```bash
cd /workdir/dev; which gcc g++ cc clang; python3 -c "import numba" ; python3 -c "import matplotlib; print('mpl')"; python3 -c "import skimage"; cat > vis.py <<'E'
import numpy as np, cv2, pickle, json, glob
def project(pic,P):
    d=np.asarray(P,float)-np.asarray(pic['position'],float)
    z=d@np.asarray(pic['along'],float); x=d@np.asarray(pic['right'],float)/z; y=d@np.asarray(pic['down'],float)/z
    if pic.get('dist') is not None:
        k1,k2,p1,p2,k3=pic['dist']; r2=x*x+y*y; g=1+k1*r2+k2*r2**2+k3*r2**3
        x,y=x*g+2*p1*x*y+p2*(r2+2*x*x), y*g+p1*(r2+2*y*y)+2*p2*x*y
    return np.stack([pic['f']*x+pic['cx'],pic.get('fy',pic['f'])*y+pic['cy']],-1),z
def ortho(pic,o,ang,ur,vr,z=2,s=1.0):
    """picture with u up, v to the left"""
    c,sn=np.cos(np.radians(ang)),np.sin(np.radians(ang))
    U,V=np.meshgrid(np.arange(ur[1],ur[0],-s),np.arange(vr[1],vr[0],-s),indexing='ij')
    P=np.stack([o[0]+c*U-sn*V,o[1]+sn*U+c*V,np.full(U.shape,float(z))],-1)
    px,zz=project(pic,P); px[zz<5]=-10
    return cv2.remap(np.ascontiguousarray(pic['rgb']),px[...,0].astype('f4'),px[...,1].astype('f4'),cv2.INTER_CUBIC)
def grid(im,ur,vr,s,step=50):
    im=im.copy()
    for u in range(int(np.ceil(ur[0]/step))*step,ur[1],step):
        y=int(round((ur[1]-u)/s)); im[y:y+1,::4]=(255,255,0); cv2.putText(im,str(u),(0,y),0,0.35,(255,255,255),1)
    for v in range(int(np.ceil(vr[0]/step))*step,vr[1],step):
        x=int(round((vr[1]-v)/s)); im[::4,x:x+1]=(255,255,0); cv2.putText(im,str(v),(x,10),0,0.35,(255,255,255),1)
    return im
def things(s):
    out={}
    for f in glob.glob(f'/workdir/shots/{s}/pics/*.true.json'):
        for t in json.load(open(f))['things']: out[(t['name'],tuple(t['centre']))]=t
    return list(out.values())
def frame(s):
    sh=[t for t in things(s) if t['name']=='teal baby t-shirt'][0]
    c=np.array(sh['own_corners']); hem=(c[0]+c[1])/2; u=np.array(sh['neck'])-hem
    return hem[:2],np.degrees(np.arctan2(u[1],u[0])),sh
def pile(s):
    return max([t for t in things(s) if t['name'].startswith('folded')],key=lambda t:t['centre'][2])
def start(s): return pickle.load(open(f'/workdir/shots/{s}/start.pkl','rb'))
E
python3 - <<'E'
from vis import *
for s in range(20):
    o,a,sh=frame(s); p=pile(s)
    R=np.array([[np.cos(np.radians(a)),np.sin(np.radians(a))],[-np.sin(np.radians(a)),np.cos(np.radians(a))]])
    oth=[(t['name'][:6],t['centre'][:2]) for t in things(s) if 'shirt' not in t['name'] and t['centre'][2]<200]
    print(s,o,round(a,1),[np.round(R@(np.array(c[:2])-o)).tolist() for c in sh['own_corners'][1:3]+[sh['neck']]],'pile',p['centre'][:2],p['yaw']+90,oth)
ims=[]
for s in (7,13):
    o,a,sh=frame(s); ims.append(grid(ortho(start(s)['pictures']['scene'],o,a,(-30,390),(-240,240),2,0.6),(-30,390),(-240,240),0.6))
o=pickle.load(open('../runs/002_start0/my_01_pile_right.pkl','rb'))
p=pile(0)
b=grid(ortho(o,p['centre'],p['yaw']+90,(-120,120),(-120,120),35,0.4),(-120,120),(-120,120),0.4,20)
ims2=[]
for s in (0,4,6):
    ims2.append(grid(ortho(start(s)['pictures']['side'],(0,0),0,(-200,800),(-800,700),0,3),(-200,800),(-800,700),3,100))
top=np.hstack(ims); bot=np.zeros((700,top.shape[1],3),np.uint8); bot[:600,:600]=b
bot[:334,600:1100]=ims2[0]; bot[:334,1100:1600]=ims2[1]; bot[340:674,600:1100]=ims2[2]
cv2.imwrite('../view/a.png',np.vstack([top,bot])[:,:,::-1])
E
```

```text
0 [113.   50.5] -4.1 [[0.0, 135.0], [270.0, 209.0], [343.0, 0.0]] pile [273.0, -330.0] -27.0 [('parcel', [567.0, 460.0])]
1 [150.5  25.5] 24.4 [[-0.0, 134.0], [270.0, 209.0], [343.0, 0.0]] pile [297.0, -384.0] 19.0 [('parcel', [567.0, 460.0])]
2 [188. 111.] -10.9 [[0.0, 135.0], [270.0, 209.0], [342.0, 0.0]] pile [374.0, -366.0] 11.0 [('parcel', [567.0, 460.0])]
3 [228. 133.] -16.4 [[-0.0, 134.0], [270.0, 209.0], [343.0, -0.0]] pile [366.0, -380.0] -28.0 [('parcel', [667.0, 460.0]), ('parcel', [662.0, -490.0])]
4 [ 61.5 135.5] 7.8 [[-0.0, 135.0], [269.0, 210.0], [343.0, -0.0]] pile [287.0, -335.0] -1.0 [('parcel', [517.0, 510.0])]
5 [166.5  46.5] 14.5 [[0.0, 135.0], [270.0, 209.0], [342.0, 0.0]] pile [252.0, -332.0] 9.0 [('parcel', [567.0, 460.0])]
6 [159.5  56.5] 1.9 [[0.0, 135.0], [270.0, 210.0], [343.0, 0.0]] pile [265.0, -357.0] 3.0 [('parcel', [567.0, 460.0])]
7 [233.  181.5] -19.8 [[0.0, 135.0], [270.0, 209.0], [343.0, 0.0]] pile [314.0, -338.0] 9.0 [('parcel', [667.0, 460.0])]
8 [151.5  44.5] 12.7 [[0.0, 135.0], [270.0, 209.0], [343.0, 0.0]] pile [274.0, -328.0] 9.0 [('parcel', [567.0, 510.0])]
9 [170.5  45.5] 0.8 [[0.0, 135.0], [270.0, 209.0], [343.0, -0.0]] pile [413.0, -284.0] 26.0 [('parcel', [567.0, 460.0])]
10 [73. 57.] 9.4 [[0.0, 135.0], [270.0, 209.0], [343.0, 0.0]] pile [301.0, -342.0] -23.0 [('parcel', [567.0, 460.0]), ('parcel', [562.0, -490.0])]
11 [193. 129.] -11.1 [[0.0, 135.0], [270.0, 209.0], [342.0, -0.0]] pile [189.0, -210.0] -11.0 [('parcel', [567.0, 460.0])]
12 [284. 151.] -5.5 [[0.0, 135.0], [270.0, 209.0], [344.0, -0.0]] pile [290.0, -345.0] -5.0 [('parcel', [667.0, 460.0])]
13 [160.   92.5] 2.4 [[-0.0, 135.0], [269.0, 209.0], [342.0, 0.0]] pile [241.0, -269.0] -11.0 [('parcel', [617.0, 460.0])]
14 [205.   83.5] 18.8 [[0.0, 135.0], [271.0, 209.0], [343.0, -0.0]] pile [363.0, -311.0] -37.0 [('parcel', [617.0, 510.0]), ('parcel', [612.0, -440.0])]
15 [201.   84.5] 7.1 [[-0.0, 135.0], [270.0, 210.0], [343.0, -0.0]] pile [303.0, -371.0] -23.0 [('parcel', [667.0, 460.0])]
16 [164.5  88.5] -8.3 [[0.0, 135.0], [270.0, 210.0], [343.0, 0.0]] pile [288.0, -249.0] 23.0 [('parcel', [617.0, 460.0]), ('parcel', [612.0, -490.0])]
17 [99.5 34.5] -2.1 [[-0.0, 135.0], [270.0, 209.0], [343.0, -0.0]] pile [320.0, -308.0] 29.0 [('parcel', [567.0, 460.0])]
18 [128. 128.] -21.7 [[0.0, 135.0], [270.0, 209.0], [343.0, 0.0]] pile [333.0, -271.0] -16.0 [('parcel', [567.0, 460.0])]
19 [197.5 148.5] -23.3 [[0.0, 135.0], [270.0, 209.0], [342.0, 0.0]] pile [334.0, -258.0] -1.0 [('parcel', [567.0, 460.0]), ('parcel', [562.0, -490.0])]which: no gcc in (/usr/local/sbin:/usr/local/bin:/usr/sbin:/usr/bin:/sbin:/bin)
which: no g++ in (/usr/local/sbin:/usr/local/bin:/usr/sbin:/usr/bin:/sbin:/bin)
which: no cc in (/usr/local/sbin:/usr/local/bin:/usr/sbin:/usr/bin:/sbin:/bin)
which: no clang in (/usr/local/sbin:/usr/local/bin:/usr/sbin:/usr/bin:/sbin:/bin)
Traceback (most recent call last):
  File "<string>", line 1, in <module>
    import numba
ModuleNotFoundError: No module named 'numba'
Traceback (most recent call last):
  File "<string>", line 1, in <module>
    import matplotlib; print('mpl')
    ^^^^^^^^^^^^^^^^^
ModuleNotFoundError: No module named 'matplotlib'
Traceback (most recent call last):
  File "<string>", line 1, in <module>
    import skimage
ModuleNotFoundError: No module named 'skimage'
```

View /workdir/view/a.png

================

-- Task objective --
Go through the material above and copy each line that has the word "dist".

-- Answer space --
    if pic.get('dist') is not None:
        k1,k2,p1,p2,k3=pic['dist']; r2=x*x+y*y; g=1+k1*r2+k2*r2**2+k3*r2**3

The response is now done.